Abstract
Heart failure with preserved ejection fraction (HFPEF) is the most common form of heart failure (HF) in older adults, and is increasing in prevalence as the population ages. Morbidity and long-term mortality in HFPEF are substantial and can be similar to HF with reduced ejection fraction (HFREF), yet HFPEF therapy remains empirical and treatment guidelines are based primarily on expert consensus. Neurohormonal blockade has revolutionized the management of HFREF, but trials in HFPEF based on this strategy have been disappointing to date. However, many recent studies have increased knowledge about HFPEF. The concept of HFPEF has evolved from a ‘cardio-centric’ model to a syndrome that may involve multiple cardiovascular and non-cardiovascular mechanisms. Emerging data highlight the importance of non-pharmacological management strategies and assessment of non-cardiovascular comorbidities. Animal models, epidemiological cohorts, and small human studies suggest that oxidative stress and inflammation contribute to HFPEF, potentially leading to development of new therapeutic targets.
Keywords: diastolic heart failure, treatment, mechanisms, hypertension
Introduction: prevalence, outcomes, and definition of HFPEF
Current estimates suggest that over five million Americans have heart failure (HF); of these, approximately 50% have heart failure with preserved ejection fraction (HFPEF). [1] HFPEF is the predominant form of HF in older adults, and accordingly is increasing in prevalence as the overall population ages. [2] Long-term mortality in HFPEF is similar to heart failure with reduced ejection fraction (HFREF), with less than 50% five-year survival in community HFPEF cohorts. [2, 3] Outcomes following hospitalization for decompensated HFPEF are quite poor, with over 1/3 of patients dead or rehospitalized within 60–90 days of discharge. [4]

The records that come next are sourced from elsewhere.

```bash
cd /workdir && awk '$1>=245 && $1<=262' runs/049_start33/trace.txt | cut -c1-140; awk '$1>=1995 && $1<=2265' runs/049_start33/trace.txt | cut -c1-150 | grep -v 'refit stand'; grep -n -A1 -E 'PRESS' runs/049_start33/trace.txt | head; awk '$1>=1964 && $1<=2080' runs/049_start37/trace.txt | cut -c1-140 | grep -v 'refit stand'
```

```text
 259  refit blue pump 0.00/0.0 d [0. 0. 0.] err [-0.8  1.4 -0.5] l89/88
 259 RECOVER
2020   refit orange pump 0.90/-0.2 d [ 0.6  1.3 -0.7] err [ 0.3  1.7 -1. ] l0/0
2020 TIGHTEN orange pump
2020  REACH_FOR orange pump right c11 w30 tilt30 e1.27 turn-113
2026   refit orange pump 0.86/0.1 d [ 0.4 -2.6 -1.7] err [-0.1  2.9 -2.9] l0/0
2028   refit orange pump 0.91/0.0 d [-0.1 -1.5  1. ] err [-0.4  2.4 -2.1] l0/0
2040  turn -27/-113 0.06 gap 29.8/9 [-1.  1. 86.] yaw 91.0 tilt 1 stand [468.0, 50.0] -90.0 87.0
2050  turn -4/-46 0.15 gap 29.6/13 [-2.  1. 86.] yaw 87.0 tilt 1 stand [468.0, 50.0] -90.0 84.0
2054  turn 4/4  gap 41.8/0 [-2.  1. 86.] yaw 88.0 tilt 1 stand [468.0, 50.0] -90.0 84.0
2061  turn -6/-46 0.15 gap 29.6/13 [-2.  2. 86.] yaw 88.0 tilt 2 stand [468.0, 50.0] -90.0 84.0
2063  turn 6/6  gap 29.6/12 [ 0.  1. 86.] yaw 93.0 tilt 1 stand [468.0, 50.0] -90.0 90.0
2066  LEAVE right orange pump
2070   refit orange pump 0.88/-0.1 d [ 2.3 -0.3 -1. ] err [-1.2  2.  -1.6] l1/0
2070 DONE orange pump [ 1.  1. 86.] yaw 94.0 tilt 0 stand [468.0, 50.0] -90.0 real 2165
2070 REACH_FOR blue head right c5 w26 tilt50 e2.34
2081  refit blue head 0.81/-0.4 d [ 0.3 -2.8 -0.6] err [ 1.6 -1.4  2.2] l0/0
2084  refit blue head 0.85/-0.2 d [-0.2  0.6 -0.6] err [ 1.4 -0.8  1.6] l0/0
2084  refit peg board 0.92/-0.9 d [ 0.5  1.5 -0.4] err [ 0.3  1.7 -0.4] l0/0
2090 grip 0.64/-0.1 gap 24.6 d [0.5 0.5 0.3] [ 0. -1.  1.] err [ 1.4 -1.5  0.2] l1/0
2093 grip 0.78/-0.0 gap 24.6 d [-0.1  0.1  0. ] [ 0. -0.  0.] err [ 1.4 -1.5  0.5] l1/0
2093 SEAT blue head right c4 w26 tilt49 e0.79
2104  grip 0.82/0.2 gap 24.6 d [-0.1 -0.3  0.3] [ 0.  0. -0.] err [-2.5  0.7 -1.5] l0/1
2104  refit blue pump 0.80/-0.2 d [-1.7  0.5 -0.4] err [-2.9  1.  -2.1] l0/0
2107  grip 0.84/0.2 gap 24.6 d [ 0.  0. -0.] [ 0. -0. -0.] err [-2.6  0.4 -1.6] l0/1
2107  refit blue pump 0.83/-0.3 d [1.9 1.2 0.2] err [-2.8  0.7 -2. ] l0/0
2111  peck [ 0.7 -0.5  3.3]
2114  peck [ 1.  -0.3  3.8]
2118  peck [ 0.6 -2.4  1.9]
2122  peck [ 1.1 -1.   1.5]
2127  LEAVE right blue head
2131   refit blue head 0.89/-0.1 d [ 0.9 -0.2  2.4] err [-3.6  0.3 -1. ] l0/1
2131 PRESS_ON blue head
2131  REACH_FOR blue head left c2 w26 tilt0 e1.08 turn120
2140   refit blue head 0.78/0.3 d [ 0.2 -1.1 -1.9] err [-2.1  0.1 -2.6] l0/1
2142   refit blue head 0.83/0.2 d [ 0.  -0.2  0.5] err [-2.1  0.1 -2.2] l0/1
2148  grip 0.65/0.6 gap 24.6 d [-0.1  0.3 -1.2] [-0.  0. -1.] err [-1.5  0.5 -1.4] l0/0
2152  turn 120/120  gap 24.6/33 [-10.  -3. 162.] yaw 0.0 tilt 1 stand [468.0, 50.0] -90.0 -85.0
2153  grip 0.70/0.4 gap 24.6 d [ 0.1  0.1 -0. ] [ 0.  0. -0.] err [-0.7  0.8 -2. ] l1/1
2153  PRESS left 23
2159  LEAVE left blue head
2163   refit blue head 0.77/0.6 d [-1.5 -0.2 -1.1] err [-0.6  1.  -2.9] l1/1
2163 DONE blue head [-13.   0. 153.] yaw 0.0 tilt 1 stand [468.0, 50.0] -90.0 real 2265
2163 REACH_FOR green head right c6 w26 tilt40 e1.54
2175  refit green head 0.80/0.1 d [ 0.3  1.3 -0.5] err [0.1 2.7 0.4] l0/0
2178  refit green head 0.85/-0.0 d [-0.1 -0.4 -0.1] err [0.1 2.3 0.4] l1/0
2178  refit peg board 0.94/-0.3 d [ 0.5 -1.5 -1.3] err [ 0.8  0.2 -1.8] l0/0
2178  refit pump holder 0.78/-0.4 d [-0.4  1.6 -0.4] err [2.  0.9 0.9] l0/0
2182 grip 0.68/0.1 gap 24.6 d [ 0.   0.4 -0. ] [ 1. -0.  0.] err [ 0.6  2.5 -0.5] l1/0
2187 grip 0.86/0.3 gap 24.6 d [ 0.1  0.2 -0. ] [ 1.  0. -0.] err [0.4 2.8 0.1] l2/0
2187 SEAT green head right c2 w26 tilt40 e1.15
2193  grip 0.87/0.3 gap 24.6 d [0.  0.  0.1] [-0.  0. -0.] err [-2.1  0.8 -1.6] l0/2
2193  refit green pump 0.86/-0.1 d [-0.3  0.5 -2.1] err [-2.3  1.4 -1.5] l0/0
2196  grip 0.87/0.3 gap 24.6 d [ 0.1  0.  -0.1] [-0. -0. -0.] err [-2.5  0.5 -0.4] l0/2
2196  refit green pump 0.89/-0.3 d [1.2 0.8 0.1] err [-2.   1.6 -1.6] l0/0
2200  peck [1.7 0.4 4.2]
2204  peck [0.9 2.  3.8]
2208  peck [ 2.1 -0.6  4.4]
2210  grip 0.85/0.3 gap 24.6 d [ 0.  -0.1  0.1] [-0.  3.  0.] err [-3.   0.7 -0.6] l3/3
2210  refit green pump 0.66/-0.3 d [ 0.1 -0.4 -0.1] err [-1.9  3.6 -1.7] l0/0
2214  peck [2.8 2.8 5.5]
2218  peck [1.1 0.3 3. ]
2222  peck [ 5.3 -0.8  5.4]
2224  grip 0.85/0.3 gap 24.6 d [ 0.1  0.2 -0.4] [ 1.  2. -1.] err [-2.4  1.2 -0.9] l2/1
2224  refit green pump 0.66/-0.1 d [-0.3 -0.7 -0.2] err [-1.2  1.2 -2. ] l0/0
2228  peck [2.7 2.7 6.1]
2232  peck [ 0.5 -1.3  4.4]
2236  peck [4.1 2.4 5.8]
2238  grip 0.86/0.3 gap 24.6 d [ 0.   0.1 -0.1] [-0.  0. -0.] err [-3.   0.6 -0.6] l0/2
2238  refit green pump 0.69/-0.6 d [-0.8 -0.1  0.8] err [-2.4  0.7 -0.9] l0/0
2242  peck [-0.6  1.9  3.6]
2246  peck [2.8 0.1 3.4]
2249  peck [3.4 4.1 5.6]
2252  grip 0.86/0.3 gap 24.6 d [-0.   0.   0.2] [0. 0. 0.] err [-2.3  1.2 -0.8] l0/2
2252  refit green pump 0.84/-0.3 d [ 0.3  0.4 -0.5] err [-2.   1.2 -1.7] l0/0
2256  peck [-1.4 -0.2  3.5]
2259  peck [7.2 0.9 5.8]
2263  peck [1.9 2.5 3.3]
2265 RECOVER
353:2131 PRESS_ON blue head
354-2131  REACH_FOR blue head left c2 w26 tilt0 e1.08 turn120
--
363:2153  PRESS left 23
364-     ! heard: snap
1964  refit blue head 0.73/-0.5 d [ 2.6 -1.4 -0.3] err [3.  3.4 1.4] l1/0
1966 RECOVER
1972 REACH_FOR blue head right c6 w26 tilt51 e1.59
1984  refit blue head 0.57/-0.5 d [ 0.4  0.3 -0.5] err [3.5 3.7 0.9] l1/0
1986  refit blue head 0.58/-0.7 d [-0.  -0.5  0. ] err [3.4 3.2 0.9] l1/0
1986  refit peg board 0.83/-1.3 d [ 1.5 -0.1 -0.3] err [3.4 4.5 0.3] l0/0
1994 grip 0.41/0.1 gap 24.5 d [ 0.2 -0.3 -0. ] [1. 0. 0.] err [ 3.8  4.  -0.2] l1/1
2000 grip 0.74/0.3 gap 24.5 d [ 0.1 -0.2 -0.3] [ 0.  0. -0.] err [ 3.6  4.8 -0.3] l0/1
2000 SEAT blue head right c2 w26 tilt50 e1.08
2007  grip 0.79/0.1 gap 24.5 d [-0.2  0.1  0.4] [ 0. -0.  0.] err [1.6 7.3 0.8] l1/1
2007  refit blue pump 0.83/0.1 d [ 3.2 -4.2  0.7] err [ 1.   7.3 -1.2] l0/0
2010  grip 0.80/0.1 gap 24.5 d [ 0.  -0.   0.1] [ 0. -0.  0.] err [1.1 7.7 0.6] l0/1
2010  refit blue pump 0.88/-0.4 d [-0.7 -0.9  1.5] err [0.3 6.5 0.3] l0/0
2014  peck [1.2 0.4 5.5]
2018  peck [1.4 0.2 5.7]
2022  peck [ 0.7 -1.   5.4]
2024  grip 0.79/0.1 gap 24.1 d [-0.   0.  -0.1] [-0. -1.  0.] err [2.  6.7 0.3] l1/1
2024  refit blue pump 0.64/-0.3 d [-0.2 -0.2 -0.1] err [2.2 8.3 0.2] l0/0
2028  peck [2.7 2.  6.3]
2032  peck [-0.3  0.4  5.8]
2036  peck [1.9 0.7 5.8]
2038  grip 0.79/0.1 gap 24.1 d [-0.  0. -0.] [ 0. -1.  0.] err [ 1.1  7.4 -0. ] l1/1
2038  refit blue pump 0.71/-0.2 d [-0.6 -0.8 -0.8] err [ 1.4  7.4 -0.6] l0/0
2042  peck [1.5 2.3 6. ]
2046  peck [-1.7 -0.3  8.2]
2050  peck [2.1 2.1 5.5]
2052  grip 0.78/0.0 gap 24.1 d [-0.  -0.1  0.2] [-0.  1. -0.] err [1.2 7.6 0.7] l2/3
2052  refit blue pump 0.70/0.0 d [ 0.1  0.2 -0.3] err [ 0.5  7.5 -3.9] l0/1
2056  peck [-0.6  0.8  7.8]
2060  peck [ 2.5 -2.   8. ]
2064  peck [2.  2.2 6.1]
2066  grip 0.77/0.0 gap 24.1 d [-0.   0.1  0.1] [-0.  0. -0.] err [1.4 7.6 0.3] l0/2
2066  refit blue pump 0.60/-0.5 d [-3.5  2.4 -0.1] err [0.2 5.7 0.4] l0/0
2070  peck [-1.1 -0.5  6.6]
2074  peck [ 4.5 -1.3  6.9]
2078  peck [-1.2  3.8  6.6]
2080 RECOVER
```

The diagnosis of HFPEF remains challenging due to the advanced age and frequent multiple concomitant illnesses. In fact, multiple comorbidities are the rule in HFPEF rather than the exception, [5] and significantly influence cardiovascular structure and function as well as long-term prognosis. [6] Many of these conditions (e.g. advanced age, obesity, atrial fibrillation, anemia) [7, 8] can mimic HF signs and symptoms, and some have questioned the concept of HFPEF as a distinct disorder. [9] Non-cardiovascular hospital readmissions and mortality are more frequent in HFPEF than in HFREF, [11] and while cardiovascular mortality in HFPEF is also lower than in HFREF, it is still substantial, accounting for 50% or more of all deaths. [10,12]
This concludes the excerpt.